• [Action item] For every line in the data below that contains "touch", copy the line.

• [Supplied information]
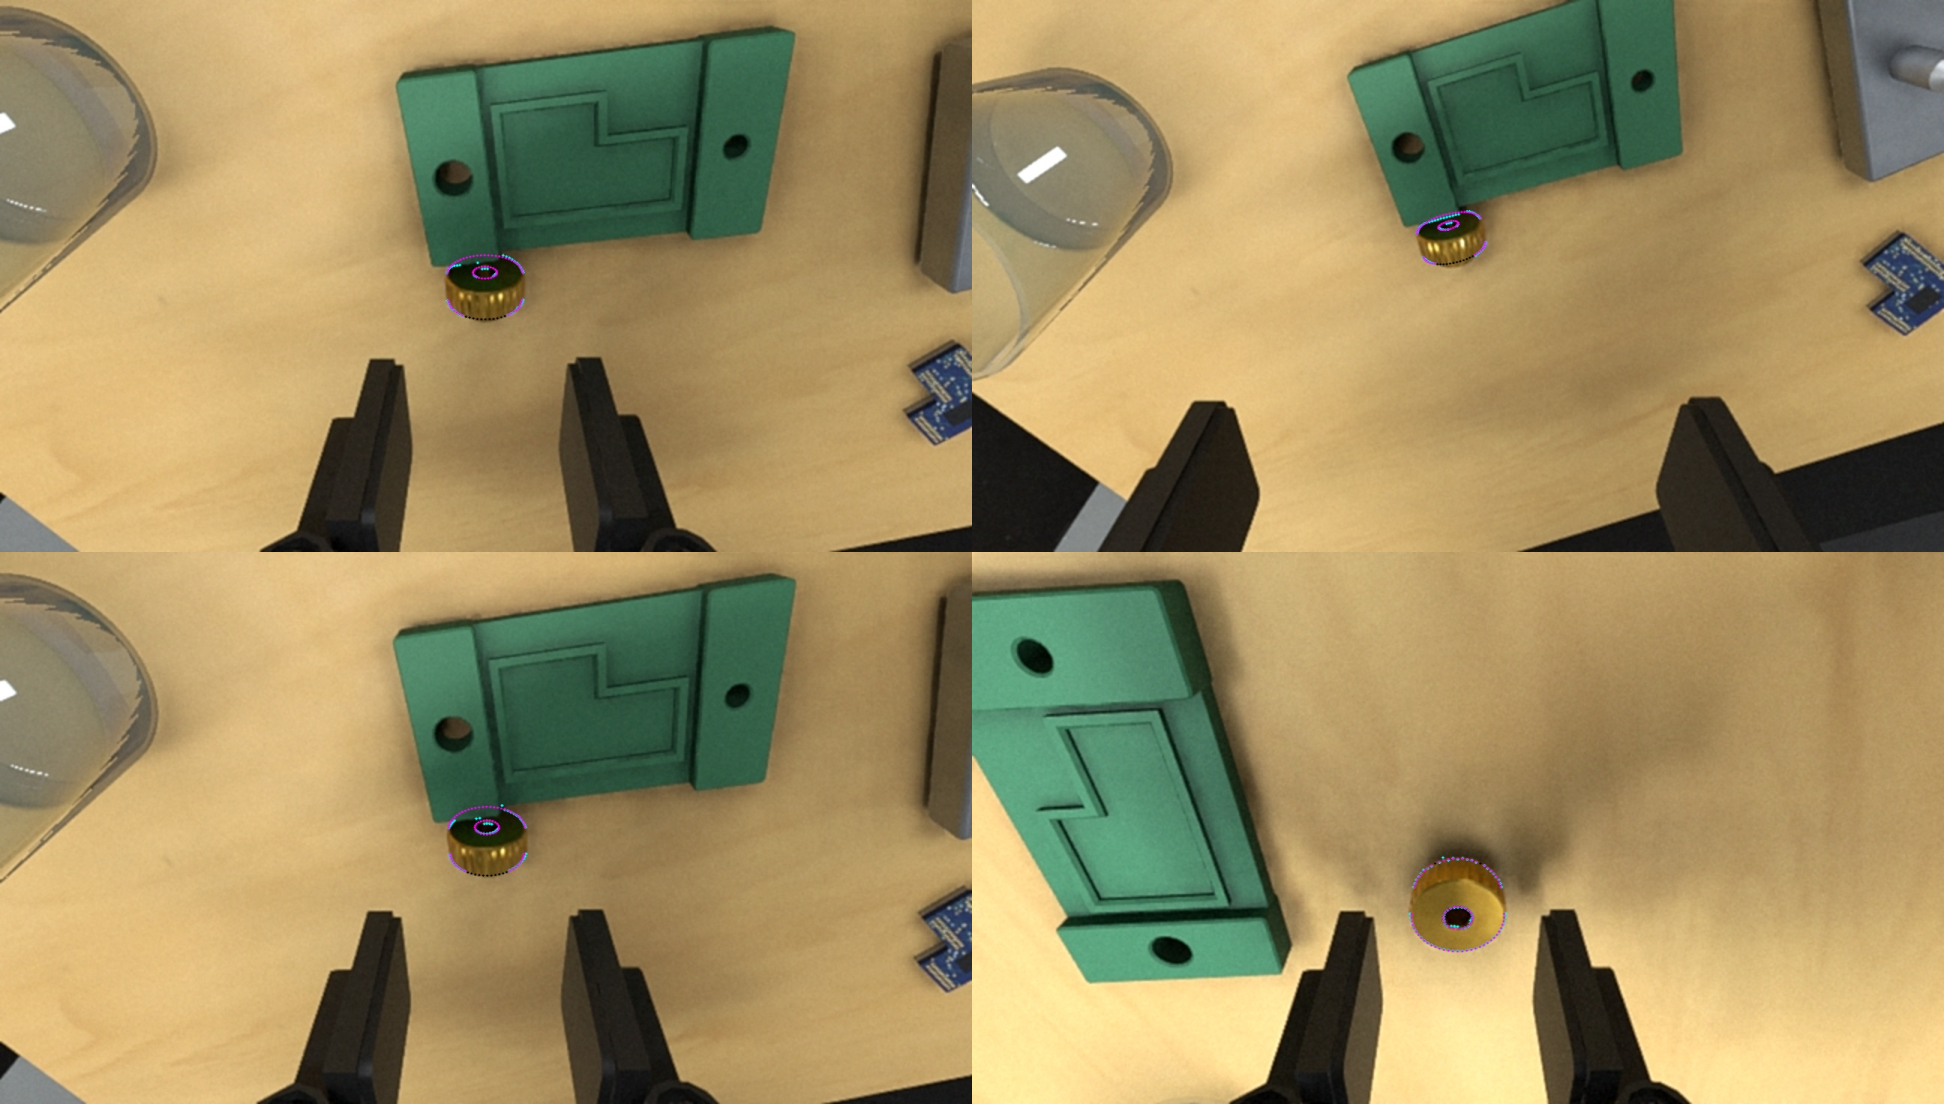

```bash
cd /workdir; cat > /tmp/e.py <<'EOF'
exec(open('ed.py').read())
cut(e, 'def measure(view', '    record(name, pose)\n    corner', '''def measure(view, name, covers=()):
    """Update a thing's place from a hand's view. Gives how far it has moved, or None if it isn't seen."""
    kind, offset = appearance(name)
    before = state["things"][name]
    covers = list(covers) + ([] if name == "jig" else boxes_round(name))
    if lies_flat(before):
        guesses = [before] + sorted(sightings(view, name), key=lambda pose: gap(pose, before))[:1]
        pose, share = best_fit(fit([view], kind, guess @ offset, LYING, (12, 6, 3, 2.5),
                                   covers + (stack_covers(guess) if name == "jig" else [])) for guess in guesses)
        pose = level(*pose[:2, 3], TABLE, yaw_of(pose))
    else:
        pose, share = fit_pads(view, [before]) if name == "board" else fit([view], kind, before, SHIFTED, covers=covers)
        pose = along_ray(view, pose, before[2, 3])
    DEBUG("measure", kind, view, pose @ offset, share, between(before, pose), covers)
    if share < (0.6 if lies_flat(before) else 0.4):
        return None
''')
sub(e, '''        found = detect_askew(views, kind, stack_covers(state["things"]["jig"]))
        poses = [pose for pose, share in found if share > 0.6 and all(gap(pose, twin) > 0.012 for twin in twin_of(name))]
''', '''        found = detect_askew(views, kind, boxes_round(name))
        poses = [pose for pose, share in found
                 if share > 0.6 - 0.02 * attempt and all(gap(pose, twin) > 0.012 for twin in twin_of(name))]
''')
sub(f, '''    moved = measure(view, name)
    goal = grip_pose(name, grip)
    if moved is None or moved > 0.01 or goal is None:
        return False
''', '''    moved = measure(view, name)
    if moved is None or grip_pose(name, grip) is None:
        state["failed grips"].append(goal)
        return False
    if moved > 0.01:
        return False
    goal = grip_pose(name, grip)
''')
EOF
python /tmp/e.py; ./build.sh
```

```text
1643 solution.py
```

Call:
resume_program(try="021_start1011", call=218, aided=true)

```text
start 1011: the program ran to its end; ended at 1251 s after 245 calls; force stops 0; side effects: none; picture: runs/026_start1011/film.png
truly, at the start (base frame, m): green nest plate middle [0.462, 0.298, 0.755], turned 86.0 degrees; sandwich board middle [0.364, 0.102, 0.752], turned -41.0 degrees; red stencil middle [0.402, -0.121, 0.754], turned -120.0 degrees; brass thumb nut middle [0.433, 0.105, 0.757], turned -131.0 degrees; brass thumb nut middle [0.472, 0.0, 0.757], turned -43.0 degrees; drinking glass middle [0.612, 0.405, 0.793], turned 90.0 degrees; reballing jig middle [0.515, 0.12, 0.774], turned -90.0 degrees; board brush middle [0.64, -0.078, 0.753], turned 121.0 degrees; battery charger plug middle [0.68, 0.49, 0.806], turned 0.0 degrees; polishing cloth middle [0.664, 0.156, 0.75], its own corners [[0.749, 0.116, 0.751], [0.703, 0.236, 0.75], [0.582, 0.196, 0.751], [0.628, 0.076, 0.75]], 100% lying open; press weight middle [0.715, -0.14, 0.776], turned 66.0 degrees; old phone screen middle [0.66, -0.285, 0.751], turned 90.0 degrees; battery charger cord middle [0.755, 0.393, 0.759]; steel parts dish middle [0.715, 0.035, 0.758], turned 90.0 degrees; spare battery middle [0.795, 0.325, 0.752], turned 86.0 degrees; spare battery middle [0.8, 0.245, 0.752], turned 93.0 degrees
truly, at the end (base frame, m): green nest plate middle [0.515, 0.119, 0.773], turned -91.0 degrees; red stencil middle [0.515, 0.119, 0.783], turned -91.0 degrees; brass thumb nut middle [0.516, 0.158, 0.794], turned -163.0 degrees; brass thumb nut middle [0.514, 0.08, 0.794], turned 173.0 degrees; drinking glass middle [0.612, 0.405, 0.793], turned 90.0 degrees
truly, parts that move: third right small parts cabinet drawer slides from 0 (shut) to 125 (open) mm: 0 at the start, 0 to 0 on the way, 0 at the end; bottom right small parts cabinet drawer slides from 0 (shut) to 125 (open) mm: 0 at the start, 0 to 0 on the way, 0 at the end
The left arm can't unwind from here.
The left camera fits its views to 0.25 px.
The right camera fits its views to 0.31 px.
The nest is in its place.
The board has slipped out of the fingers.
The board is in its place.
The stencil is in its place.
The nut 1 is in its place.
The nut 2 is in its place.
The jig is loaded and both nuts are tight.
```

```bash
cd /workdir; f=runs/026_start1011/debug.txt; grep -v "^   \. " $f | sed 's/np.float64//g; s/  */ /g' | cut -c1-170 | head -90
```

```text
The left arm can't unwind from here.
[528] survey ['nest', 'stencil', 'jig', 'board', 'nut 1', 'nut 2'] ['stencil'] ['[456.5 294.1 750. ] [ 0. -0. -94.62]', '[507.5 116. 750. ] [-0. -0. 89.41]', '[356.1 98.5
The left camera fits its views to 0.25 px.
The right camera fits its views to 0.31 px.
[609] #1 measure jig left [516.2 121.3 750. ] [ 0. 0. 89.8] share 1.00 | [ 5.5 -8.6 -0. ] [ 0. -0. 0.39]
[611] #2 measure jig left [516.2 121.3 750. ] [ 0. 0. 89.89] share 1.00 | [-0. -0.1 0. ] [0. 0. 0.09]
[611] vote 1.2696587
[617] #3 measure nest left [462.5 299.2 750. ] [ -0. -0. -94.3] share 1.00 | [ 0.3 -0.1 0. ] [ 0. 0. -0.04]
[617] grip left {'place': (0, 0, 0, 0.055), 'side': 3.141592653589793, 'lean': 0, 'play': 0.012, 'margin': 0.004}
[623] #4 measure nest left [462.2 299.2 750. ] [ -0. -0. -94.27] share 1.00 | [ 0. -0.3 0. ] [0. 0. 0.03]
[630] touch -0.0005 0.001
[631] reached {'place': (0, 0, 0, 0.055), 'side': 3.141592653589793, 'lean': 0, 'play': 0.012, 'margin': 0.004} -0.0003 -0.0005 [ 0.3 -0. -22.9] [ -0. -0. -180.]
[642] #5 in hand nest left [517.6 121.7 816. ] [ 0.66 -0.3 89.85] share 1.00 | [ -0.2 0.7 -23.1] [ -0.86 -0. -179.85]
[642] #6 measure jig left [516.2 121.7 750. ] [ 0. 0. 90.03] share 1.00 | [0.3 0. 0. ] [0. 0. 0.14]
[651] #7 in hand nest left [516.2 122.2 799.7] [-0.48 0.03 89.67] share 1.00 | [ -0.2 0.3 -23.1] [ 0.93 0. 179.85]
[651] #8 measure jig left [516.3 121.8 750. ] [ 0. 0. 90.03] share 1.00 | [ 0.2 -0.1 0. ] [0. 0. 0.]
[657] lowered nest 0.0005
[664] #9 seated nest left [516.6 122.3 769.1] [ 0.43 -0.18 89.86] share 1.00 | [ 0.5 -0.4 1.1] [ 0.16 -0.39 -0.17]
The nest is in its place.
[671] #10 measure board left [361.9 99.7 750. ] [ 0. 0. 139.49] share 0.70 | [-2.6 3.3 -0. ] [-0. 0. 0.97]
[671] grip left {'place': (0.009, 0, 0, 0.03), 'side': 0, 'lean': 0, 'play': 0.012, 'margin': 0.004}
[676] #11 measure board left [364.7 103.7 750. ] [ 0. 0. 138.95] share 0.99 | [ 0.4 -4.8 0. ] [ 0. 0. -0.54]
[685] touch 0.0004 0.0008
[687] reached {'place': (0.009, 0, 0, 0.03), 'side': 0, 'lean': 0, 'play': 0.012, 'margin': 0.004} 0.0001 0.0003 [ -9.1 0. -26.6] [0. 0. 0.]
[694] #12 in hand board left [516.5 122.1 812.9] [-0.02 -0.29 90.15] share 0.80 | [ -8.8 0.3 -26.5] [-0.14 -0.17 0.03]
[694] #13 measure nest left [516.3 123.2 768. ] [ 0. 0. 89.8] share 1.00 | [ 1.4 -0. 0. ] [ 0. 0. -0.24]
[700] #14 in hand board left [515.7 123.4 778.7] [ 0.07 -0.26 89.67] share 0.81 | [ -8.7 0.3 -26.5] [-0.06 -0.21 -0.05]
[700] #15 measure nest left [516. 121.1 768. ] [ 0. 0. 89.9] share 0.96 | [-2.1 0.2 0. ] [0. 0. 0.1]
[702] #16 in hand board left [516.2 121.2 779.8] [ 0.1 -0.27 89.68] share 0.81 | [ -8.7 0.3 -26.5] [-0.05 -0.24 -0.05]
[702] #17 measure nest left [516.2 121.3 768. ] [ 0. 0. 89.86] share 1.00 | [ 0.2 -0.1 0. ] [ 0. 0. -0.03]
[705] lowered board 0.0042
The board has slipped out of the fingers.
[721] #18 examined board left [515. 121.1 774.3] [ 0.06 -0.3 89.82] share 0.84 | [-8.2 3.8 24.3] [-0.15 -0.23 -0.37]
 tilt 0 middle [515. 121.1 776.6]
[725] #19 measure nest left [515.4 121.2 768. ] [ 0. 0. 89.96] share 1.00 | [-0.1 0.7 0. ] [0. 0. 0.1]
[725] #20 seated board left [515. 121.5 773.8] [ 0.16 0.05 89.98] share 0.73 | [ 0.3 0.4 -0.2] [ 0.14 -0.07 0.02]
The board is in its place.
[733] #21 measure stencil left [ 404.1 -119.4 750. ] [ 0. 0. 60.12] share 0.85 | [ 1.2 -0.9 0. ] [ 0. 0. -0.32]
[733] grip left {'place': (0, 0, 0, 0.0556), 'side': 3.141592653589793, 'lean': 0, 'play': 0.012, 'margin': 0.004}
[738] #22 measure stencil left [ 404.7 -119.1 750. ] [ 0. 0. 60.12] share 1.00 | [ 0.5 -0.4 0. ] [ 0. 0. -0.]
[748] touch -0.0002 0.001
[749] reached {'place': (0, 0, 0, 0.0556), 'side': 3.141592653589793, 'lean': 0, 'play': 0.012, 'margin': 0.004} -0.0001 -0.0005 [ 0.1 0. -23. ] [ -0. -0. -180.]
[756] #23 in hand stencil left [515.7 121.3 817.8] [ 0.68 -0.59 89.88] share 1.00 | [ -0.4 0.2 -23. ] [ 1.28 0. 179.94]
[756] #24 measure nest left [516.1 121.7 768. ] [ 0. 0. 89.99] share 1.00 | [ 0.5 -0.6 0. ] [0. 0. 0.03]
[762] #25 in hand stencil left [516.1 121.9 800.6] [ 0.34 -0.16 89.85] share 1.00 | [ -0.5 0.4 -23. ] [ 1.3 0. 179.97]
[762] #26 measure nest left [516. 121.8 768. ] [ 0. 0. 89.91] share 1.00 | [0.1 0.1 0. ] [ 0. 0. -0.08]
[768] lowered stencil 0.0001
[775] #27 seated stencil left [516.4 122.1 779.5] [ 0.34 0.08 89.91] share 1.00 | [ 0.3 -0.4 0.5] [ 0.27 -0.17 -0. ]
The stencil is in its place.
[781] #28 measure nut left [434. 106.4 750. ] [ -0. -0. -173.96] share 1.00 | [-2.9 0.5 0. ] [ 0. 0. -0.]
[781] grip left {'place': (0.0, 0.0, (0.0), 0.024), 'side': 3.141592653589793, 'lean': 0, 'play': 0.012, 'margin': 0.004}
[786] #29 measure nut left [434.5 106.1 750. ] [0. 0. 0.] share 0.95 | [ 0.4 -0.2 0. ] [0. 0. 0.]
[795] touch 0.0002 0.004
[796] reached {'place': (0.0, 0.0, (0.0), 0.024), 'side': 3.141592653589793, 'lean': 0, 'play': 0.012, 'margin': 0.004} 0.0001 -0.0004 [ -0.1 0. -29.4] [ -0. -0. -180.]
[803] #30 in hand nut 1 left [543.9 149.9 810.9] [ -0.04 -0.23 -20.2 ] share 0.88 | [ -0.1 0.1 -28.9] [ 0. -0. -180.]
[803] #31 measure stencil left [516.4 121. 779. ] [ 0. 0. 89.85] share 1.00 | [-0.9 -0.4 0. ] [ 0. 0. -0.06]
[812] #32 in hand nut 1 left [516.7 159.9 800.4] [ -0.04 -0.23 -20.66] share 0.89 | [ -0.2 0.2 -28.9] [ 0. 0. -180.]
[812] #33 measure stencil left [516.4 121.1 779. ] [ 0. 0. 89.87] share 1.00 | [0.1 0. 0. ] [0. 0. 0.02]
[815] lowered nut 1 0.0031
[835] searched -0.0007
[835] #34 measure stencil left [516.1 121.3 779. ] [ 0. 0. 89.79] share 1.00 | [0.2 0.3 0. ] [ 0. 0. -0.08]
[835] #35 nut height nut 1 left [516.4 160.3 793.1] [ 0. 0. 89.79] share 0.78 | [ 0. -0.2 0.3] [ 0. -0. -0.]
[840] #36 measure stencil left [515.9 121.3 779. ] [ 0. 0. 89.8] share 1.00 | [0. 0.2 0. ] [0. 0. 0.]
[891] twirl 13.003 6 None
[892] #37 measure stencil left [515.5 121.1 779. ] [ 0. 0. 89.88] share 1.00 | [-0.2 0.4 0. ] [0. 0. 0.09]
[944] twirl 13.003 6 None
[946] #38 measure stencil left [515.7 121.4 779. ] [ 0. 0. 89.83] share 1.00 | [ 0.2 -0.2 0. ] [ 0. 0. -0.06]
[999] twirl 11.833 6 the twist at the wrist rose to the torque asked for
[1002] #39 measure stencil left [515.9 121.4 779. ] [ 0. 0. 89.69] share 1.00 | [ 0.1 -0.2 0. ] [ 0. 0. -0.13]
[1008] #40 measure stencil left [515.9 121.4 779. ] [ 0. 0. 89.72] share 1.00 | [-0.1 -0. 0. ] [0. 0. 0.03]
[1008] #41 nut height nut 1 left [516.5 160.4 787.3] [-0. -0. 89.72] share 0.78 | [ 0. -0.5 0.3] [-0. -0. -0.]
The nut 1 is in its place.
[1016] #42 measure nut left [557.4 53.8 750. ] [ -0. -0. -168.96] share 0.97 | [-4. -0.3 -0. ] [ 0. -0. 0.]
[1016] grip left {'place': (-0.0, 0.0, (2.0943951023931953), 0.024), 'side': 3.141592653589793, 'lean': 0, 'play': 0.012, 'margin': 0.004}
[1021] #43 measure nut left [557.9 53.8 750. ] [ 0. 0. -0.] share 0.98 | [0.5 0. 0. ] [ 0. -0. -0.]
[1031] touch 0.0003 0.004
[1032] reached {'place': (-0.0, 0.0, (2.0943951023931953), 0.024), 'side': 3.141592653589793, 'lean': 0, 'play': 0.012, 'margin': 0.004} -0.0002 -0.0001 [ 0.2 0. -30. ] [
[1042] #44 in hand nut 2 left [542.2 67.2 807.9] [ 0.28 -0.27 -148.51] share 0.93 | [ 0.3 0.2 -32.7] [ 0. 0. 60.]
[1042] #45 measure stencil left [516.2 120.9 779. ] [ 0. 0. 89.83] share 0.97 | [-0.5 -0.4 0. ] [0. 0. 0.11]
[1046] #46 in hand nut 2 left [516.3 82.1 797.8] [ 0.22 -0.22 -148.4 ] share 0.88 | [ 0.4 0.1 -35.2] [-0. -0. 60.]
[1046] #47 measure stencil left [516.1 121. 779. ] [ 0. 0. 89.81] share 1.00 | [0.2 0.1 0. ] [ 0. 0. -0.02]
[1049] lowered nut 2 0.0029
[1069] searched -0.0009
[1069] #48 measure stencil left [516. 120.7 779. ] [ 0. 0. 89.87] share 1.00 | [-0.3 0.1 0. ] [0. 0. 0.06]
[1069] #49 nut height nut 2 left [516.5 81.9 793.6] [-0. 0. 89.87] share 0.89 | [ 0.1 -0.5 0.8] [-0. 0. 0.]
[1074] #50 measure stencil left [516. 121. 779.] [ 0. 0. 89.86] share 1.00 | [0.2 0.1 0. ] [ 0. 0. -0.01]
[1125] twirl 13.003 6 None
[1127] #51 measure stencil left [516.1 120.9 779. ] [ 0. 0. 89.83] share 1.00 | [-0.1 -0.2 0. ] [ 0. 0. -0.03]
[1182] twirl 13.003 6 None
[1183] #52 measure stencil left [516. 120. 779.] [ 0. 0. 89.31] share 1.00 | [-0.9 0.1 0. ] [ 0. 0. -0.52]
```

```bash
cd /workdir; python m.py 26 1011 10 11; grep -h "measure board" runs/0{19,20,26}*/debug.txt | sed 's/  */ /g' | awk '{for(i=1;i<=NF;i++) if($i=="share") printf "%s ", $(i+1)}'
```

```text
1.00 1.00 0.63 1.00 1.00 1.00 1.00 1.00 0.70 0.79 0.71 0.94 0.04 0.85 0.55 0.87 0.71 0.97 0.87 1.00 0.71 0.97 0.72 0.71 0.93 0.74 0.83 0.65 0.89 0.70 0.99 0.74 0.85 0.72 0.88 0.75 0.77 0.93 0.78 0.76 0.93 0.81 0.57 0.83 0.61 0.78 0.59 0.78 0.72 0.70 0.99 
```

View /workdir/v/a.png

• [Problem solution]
[630] touch -0.0005 0.001
[685] touch 0.0004 0.0008
[748] touch -0.0002 0.001
[795] touch 0.0002 0.004
[1031] touch 0.0003 0.004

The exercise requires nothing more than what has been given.